Из овала, слегка тесного крылатому флотскому воротнику, на Полетаева смело глянули черные глаза. В них было что-то непокорное, вызывающее, однако это ощущение пропадало, стоило лишь передвинуть линию зрения, мысленно соединить остроту зрачков с бегущим вкось краем бескозырки, с надписью на ленточке «Тихоокеанский флот», а потом и объять сразу это лицо с дрогнувшими в усмешке перед самым щелчком затвора узкими губами. Ретушер, конечно, поработал. Полетаеву показалось, что контур лица должен быть более круглым, таким он помнился ему, но, к счастью, кисть, привыкшая услужливо лгать, сильнее всего задержалась на полосках тельняшки, на звездочке, венчавшей бескозырку, — в целом все осталось похожим.
— Огородов карточку достал, — приговаривал Маторин, пока шло рассматривание портрета. — Довоенная еще. Девять на двенадцать — вот что важно. На мореходке моменталка, там никто на себя похожим не выходит, даром что документ.
— Да. Похож, — согласился Полетаев. — Остановимся на этом.
Он передал картон матросу и подумал с обиженным разочарованием: куда же ему деть портрет, который заказывал он сам?
На другое утро, спустившись к завтраку, увидел фотографию Щербины на месте — в лакированной рамке, под стеклом, плотно, навсегда привинченной маленькими шурупами к переборке красного уголка. И когда отправился дальше, в кают-компанию, вдруг подумал, что оставшийся у него в столе портрет Щербины он отдаст Лизе.

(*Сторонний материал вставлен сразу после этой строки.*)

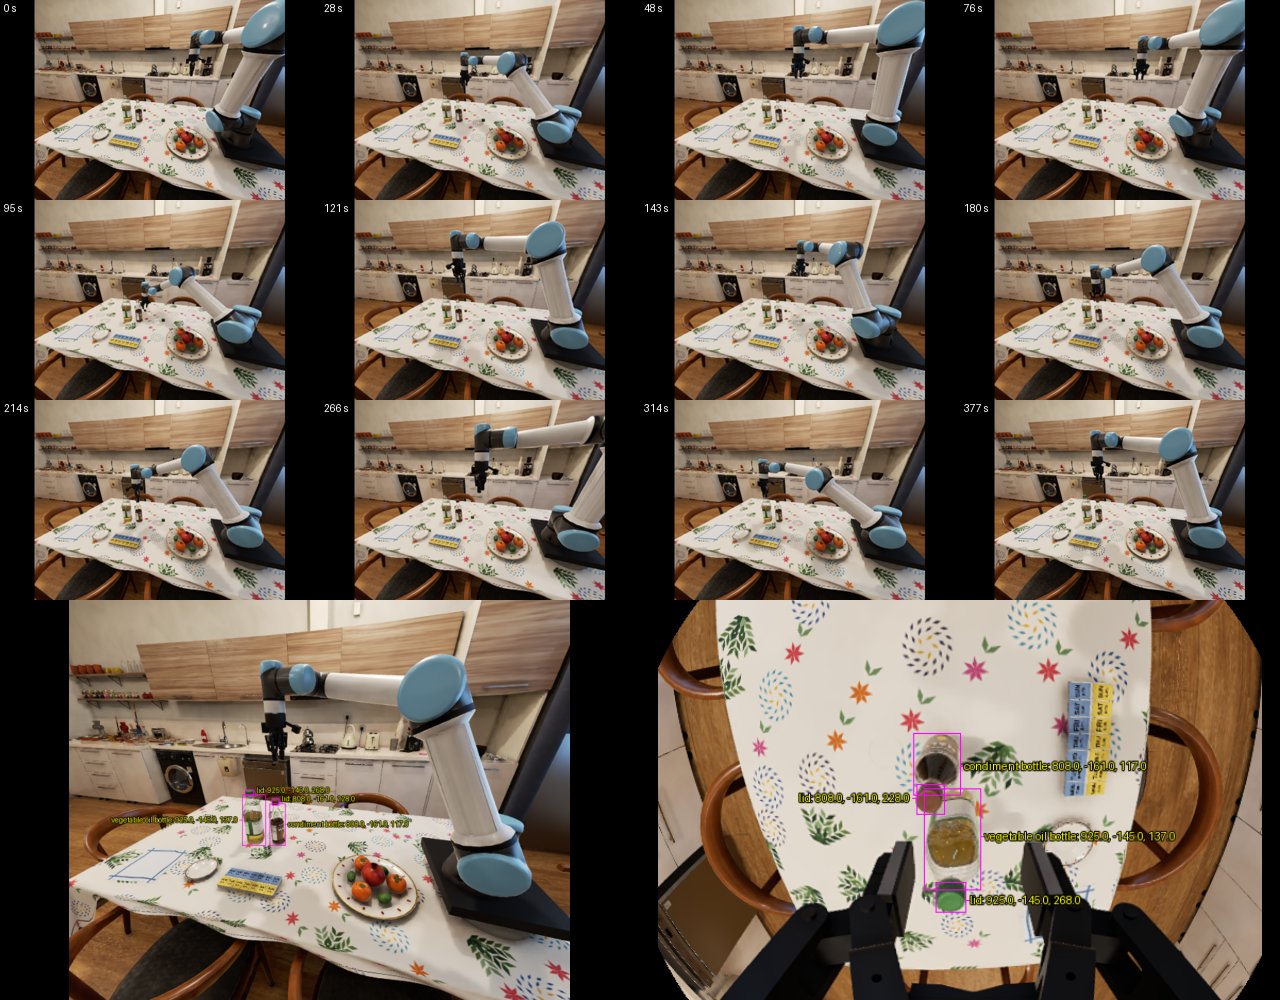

«Мы пойдем на Первую Речку, — сказал себе Полетаев, — вместе с Верой. Она не откажется; это у нас с ней о б щ е е, наше давнее с ней...»
Заметил, что рядом, над белой скатертью, тонкие, суховатые пальцы Реута намазывают масло на хлеб, и усмехнулся внутренне: вот бы знал старший помощник, о чем он думает сейчас, что решил, к чему пришел, вот бы знал!
ГЛАВА ТРИДЦАТЬ ПЯТАЯ
— Не угостите ли сигареткой американской, ароматической?
Голос был хриплый, простуженный. Небритое лицо наклонилось к Левашову, выжидало. Он протянул пачку. Просивший вынул из нее сразу две сигареты — одна застряла во рту, другая воткнулась под треух — про запас.
— Друзьям тоже хочется...
Пачка лишилась еще десятка, наверное, сигарет, но что-то оставалось.
— И вы берите, — сказал Левашов лебедчику, сидевшему поодаль. — У меня есть, я принесу.
— Да нет уж, благодарю, — ответил тот и вытащил из-за борта ватника кисет с махоркой. — Огонька бы только.
— А как насчет еще одной пачки? — спросил парень, первым попросивший закурить. — Может, осуществите?